All schools in danger of a potential tsunami were evacuated to Homer High School, which was also opened as a shelter for the public. Similarly, in Seward, students from other schools were evacuated to Seward High School.
All sport practices and events originally scheduled for Friday were canceled, including a complimentary performance of the Homer Nutcracker Ballet for families and others. All afternoon classes for Title 1, preschool and special education preschool were also cancelled Friday.
“We did just fine,” said Harbormaster Bryan Hawkins.
He said staff at the Harbormaster’s office evacuated shortly after the initial quake.
“…We started making preps to get out,” he said. “Common sense says when the ground shakes that hard you should head for high ground. … The sirens hadn’t sounded yet, but we had lots of company as we were leaving.”
After the all-clear and tsunami warning was canceled, harbor crews returned to assess damage. Hawkins said he and other officers did a quick assessment and did not see any obvious damage. He recommended that mariners check boats and lines.

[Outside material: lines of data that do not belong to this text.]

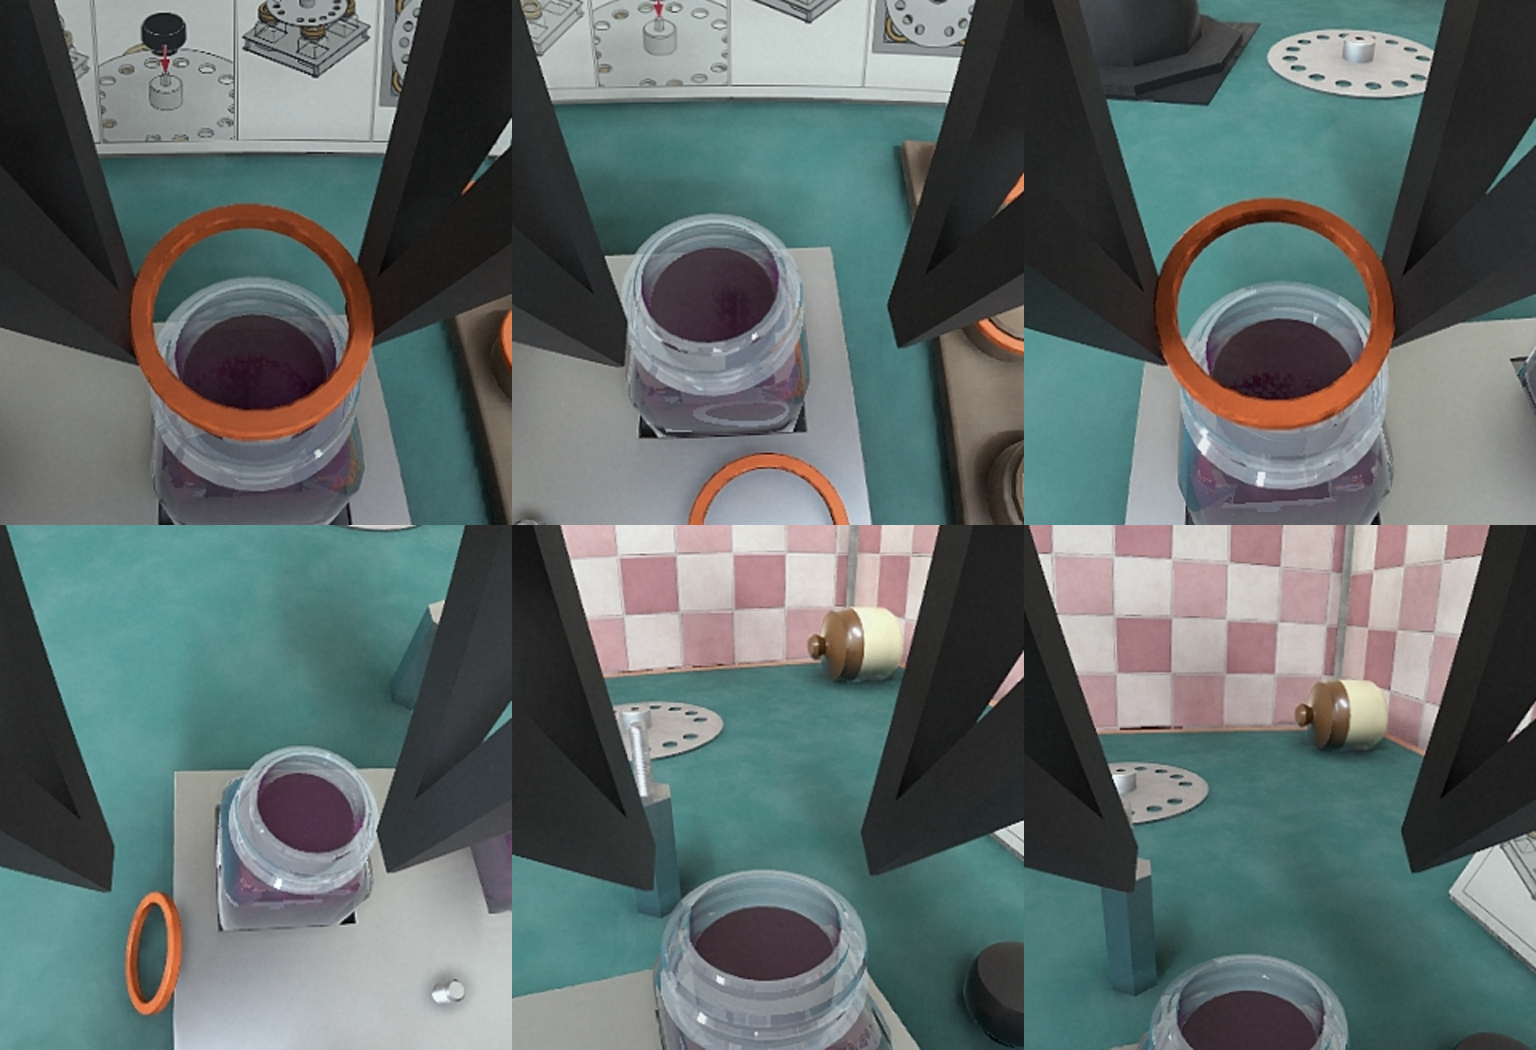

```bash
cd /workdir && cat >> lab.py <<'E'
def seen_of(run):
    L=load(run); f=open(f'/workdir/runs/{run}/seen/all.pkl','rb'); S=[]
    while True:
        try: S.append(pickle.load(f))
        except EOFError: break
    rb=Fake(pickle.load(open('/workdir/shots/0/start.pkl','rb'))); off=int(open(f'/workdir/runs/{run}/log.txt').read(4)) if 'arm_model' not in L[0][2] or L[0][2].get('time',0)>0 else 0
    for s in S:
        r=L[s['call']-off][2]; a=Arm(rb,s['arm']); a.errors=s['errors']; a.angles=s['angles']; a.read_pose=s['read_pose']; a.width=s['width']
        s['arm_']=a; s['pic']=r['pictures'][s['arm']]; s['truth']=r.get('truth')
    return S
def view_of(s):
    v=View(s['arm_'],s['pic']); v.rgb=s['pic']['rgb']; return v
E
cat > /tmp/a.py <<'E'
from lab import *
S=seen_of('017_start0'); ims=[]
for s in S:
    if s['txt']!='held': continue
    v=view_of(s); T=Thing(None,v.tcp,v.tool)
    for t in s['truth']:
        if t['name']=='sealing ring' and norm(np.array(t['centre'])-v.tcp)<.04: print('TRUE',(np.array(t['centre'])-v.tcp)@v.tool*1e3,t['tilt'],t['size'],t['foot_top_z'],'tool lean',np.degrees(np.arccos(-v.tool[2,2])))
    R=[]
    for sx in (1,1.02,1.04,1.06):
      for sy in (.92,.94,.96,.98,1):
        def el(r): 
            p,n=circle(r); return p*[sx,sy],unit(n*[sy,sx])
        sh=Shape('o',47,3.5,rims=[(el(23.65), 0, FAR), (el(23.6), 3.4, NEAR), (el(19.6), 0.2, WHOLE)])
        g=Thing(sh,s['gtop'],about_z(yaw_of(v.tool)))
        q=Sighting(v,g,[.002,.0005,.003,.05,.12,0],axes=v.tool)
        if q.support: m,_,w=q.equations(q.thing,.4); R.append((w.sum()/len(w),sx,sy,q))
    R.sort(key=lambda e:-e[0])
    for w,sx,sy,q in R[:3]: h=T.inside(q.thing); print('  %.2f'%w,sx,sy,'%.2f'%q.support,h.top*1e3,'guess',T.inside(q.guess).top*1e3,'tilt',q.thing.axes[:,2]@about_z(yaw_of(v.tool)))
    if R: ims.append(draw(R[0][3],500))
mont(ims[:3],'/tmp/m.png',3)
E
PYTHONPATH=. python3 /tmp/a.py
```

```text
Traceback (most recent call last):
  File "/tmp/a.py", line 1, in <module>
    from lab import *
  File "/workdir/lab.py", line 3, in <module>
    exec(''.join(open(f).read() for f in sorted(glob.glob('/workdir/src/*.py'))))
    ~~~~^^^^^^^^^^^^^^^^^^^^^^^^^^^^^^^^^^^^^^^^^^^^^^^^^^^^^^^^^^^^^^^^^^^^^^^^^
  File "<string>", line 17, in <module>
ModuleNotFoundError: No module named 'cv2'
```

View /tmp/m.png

Grog Shop owner Mel Strydom reported no damage at the Pioneer Avenue liquor store as well as the Rum Locker and Grog Shop East stores. He was more worried about being able to get supplies coming down from Anchorage on the Seward and Sterling Highways that had been damaged in the quake.
“We’re all good,” Strydom said. “It’s going to impact us because our suppliers come out of Anchorage. They’ll be down for awhile. I’m assuming the road will be open soon.”
South Peninsula Hospital reported no injuries and no damage from the quake. The hospital went to Hospital Incident Command System, or HICS, Level 1 right after the quake, and looked for possible damage. After the tsunami warning it went to HICS 2, said SPH Spokesperson Derotha Ferraro.
At HICS 2, hospital department heads assess staff levels and resources in anticipation of a possible emergency. When the tsunami warning was canceled at about 10:05 a.m., the hospital canceled its HICS 2 alert.
SPH staff also participated in a statewide conference with other hospitals, Ferraro said.
“Part of it is simply reporting out, reporting the impact to your community,” she said. “More important it is to assess available resources.”
SPH officials had done an earlier conference and report with Central Peninsula Hospital. The hospital also sent a staff member to the city Incident Command at the Homer Volunteer Fire Department fire hall and received periodic updates, Ferraro said.
During the statewide conference, Anchorage hospitals reported no surge in need.
“That was a relief to the state that hospitals weren’t in trouble as far as capacity goes,” Ferraro said.
Some Anchorage hospitals reported issues with water supply from pipes breaking, but staffing and beds are fine, she said. Hospitals in the Matanuska-Susitna Valley have plenty of bed capacity if Anchorage has a need.
As part of planned emergency training, the hospital will hold in-house pandemic training this week that includes setting up an Incident Command Center like it did for Friday’s earthquake. The hospital also participates in a pandemic exercise from 8 a.m. to noon Saturday at Homer High School. As part of that exercise, the community can get free flu shots.